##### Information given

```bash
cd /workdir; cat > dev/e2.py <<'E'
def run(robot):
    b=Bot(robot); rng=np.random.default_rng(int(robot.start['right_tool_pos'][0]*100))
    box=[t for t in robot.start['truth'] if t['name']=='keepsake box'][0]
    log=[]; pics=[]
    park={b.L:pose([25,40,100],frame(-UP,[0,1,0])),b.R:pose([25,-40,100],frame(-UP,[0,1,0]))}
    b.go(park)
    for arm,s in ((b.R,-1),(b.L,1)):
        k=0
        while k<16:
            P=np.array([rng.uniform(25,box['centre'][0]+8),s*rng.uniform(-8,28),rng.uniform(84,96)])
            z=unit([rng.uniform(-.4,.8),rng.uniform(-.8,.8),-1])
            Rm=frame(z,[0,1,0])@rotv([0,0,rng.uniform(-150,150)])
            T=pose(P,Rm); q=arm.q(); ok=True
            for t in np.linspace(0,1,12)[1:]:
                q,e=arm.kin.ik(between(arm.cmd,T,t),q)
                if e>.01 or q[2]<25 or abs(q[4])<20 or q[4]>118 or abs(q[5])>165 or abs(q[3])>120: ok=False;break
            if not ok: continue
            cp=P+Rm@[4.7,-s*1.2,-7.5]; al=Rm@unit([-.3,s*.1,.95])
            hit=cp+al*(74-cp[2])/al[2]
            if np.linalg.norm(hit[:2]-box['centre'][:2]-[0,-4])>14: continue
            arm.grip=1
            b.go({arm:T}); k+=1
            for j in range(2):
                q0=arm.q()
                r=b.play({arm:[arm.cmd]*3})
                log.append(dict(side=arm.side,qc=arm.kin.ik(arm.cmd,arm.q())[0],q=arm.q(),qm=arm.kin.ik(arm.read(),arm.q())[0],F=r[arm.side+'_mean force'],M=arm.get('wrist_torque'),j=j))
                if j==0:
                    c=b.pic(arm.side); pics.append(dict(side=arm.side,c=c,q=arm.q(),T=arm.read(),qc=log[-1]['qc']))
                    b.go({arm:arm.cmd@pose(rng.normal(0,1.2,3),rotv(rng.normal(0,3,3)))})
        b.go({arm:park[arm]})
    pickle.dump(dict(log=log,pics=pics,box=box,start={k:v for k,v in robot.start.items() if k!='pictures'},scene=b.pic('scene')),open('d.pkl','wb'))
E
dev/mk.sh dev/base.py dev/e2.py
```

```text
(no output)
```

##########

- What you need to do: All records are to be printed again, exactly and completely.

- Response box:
```bash
cd /workdir; cat > dev/e2.py <<'E'
def run(robot):
    b=Bot(robot); rng=np.random.default_rng(int(robot.start['right_tool_pos'][0]*100))
    box=[t for t in robot.start['truth'] if t['name']=='keepsake box'][0]
    log=[]; pics=[]
    park={b.L:pose([25,40,100],frame(-UP,[0,1,0])),b.R:pose([25,-40,100],frame(-UP,[0,1,0]))}
    b.go(park)
    for arm,s in ((b.R,-1),(b.L,1)):
        k=0
        while k<16:
            P=np.array([rng.uniform(25,box['centre'][0]+8),s*rng.uniform(-8,28),rng.uniform(84,96)])
            z=unit([rng.uniform(-.4,.8),rng.uniform(-.8,.8),-1])
            Rm=frame(z,[0,1,0])@rotv([0,0,rng.uniform(-150,150)])
            T=pose(P,Rm); q=arm.q(); ok=True
            for t in np.linspace(0,1,12)[1:]:
                q,e=arm.kin.ik(between(arm.cmd,T,t),q)
                if e>.01 or q[2]<25 or abs(q[4])<20 or q[4]>118 or abs(q[5])>165 or abs(q[3])>120: ok=False;break
            if not ok: continue
            cp=P+Rm@[4.7,-s*1.2,-7.5]; al=Rm@unit([-.3,s*.1,.95])
            hit=cp+al*(74-cp[2])/al[2]
            if np.linalg.norm(hit[:2]-box['centre'][:2]-[0,-4])>14: continue
            arm.grip=1
            b.go({arm:T}); k+=1
            for j in range(2):
                q0=arm.q()
                r=b.play({arm:[arm.cmd]*3})
                log.append(dict(side=arm.side,qc=arm.kin.ik(arm.cmd,arm.q())[0],q=arm.q(),qm=arm.kin.ik(arm.read(),arm.q())[0],F=r[arm.side+'_mean force'],M=arm.get('wrist_torque'),j=j))
                if j==0:
                    c=b.pic(arm.side); pics.append(dict(side=arm.side,c=c,q=arm.q(),T=arm.read(),qc=log[-1]['qc']))
                    b.go({arm:arm.cmd@pose(rng.normal(0,1.2,3),rotv(rng.normal(0,3,3)))})
        b.go({arm:park[arm]})
    pickle.dump(dict(log=log,pics=pics,box=box,start={k:v for k,v in robot.start.items() if k!='pictures'},scene=b.pic('scene')),open('d.pkl','wb'))
E
dev/mk.sh dev/base.py dev/e2.py
```

```text
(no output)
```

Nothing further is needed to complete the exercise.